(WCS) Wildlife Conservation Society, Indonesia merupakan salah satu program untukmelakukan kajian ekologi terumbu karang di Kabupaten Lombok Utara yang dilakukan pada tahun 2012 dalam upaya ntuk memberi dukungan kepada pengelolaan kawasan konservasi perairan nasional Taman Wisata Perairan Gili Matra. Dan Kemudian di lanjutkan pada tahun 2013, WCS melakukan kembali kajian ekologi terumbu karang di wilayah perairan Kabupaten Lombok Barat, Lombok Tengah dan Lombok Timur.
Pada tanggal 15 juni- 30 juni 2013 kegiatan survei ini dilaksanakan bertempat di 35 titik pengamatan yang mewakili perairan Kabupaten Lombok Barat, Lombok Timur dan Lombok Tengah. Kegiatan survei ekologi ini merupakan bagian dari komitmen WCS untuk mendukung program Kementerian Kelautan dan Perikanan (KKP) yang bertujuan untuk meningkatkan efektivitas pengelolaan kawasan konservasi perairan dan pengelolaan perikanan yang berkelanjutan di Provinsi Nusa Tenggara Barat.
Dan dari hasil kajian ini menemukan bahwa adanya kekayaan ekosistem terumbu karang di pulau Lombok, terdiri dari 66 general karang keras yang berasal dari 17 famili karang keras. Namun jika dilihat secara umum situasi serta kondisi ekosistem terumbu karang di perairan pulau Lombok mengalami kerusakan, dengan di nyatakankan olah hasil observasi menemukan bahwa tutupan substrat terumbu karang di Pulau Lombok didominasi oleh karang mati beralga sebesar 42,62%, sedangkan tutupan karang keras hanya sebesar 29,52%. Lokasi dengan tutupan karang keras tertinggi ditemukan di Kabupaten Lombok Barat sebesar 35.52%, sedangkan yang terendah ditemukan di Kabupaten Lombok Utara sebesar 22,78%.

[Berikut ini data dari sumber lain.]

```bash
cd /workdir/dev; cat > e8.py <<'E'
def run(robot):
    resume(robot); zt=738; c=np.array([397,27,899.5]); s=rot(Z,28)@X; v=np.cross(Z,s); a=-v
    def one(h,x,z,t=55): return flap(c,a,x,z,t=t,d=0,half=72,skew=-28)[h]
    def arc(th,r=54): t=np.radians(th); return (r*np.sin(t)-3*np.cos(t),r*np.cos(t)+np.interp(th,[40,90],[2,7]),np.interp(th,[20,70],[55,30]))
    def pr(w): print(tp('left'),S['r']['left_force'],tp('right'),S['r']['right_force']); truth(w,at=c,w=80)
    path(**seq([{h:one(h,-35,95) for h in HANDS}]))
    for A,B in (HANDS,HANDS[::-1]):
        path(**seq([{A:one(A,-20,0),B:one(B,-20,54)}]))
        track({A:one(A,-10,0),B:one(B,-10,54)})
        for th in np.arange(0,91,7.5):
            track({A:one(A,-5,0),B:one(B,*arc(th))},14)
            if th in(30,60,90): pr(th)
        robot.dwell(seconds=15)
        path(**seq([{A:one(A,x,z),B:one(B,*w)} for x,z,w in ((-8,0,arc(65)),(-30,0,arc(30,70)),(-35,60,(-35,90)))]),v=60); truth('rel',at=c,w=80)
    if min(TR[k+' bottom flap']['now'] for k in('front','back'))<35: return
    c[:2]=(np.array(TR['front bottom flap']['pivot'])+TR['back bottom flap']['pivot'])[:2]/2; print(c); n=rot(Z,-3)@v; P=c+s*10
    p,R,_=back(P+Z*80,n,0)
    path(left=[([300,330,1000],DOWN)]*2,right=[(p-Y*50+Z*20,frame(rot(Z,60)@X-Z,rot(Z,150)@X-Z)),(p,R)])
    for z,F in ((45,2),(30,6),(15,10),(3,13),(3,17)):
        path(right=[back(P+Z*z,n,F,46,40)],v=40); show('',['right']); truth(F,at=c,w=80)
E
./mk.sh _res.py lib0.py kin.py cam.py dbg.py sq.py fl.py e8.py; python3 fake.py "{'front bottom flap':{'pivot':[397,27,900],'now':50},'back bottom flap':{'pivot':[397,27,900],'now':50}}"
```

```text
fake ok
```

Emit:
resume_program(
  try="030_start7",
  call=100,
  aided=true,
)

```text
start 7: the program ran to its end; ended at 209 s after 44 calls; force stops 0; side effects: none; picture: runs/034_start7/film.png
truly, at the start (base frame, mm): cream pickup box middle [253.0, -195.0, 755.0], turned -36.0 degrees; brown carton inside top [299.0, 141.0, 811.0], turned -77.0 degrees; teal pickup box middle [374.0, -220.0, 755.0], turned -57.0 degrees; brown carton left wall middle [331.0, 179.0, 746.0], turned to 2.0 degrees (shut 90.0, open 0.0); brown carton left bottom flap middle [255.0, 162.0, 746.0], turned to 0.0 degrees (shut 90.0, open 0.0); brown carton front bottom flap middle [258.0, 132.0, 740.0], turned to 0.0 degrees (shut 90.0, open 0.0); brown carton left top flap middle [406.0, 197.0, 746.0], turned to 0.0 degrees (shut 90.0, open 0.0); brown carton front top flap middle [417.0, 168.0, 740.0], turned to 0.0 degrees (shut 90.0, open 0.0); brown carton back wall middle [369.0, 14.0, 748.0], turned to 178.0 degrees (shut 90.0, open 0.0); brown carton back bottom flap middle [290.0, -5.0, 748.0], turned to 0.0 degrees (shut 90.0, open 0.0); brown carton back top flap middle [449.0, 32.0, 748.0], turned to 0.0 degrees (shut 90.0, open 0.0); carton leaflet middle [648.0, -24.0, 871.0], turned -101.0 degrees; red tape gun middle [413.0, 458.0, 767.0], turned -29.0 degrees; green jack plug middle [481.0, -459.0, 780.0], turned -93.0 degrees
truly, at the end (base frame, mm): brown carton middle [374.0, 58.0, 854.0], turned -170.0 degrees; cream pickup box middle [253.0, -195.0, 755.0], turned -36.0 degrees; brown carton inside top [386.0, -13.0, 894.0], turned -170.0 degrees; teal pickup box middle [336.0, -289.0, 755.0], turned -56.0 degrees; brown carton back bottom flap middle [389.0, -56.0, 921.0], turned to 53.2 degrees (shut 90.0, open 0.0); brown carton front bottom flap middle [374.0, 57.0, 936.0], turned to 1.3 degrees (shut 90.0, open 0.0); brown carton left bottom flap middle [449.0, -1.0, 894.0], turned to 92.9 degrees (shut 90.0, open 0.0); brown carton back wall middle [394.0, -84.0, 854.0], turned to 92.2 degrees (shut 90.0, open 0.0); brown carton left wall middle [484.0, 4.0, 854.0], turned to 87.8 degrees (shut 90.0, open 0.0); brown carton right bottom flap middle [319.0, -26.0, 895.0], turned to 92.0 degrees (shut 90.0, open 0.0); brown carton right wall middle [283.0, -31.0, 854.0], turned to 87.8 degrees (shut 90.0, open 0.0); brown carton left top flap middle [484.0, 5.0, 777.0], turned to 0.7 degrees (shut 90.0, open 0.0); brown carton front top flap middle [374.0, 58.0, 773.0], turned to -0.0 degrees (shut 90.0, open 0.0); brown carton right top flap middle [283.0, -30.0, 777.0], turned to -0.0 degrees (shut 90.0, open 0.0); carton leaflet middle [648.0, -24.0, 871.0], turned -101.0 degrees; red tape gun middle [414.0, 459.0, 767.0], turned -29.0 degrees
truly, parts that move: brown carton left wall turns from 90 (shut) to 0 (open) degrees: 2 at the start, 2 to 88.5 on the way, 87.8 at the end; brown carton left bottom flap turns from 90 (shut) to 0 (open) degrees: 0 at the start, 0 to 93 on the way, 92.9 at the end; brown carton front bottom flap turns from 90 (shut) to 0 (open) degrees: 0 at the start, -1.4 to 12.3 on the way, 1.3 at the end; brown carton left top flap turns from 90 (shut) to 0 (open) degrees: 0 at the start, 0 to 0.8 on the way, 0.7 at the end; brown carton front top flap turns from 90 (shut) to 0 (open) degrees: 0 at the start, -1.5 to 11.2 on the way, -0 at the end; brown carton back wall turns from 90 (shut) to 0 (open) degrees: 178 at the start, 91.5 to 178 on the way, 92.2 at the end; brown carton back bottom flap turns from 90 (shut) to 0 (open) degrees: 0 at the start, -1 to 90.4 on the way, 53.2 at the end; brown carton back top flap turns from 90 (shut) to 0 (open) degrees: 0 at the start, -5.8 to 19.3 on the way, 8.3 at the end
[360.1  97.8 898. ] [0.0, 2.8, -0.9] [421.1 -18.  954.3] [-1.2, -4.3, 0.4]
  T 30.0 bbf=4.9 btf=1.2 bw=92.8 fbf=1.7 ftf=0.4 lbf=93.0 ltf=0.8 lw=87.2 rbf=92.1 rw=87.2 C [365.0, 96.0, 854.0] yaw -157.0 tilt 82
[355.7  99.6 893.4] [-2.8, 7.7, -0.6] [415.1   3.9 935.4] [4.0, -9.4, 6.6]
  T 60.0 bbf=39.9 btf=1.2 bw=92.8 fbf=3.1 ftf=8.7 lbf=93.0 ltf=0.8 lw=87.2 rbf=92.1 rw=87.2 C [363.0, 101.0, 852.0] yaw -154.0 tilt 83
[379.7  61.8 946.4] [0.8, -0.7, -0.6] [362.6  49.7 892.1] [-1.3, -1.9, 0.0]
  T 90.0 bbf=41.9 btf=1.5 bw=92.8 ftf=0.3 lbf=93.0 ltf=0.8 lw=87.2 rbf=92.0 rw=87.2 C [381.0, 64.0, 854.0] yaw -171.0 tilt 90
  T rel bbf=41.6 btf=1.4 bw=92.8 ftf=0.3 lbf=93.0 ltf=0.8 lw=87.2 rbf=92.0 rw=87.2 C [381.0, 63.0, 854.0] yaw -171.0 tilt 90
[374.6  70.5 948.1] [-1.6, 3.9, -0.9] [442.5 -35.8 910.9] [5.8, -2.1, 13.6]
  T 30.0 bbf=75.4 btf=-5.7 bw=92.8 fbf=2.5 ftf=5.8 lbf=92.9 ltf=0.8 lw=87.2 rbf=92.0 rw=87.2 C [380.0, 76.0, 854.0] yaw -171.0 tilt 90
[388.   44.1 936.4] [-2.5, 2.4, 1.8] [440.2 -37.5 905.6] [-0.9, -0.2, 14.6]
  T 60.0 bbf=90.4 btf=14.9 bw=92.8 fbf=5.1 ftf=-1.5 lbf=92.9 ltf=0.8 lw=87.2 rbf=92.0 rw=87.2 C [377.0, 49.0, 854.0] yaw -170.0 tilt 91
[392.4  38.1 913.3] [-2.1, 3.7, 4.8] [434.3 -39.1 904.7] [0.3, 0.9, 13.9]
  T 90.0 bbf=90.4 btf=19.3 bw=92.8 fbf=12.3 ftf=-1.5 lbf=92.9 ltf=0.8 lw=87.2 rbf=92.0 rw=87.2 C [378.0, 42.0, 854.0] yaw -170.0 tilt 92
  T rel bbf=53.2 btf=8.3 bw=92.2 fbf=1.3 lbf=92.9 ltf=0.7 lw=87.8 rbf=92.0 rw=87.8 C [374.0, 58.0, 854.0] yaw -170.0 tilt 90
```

Selain itu para tim peneliti juga dapat menemukan salah satu jenis karang endemik Indonesia yang tepatnya sudah tersebar di wilayah Lesser Sunda yaitu Acropora suharsonoi. Sampai saat ini the International Union for Conservation of Nature (IUCN) mernyatakan bahwa jenis karang tersebut baru ditemukan di wilayah Bali bagian barat, Bali bagian timur, dan Gili Matra Lombok. Dengan adanya penemuan tersebut , memberi harapan agar bisa mengungkap misteri keanekaragaman hayati laut di Lombok.
Selanjutnya, tim peneliti WCS yang menemukan bahwa adanya biomassa ikan karang di Pulau Lombok sebesar 541,85 kg per hektare. Dan Lokasi di Kabupaten Lombok Barat ditemukan biomassa ikan karang tertinggi sebesar 818,43 kg per hektare, dan Shinta T. Pardede mengatakan inilah salah satu hal yang menunjukkan bahwa Pulau Lombok memiliki potensi perikanan karang yang tinggi dibandingkan beberapa wilayah di Indonesia, selaku salah satu peneliti ikan karang WCS.
Mereka juga mencatat sebanyak 578 spesies yang berasal dari 162 genera dan 49 famili ikan karang yang ditemukan selama survei. Berdasarkan kelompok trofik, hampir 80% ikan karang di perairan Lombok didominasi oleh planktivora dan omnivora, yaitu kelompok ikan yang mayoritas dari famili Caesionidae (ekor kuning dan pisang-pisang), Pomacentridae (betok laut) dan Labridae (keling-kelingan), kecuali di Kabupaten Lombok Tengah.
Potensi perikanan karang yang tinggi di Pulau Lombok, namun disisi lain terdapat ancaman terhadap degradasi ekosistem terumbu karang. karena hal ini terlihat jelas dari kerusakan habitat terumbu karang yang cukup besar, meninggalkan hamparan padang pecahan karang yang luas di hampir 40% luasan terumbu karangnya. Kondisi ini merata hampir di semua kabupaten di Pulau Lombok. di karenakan diduga adanya Praktek penangkapan ikan dengan bom dan racun.
Tingkat Efektivitas pengelolaan TWP Gili Matra sebagai salah satu kawasan konservasi perairan nasional dibawah Kementerian Kelautan dan Perikanan telah berada pada tahap dikelola minimum. Demikian pula dengan Kabupaten Lombok Timur dengan adanya KKPD Gili Lawang dan Gili Sulat, KKPD Gili Petagon, serta lokasi Suaka Perikanan di Sapakoko, Gili Rango, Taked Pedamekan, Gusoh Sandak, dan Taked Belanting.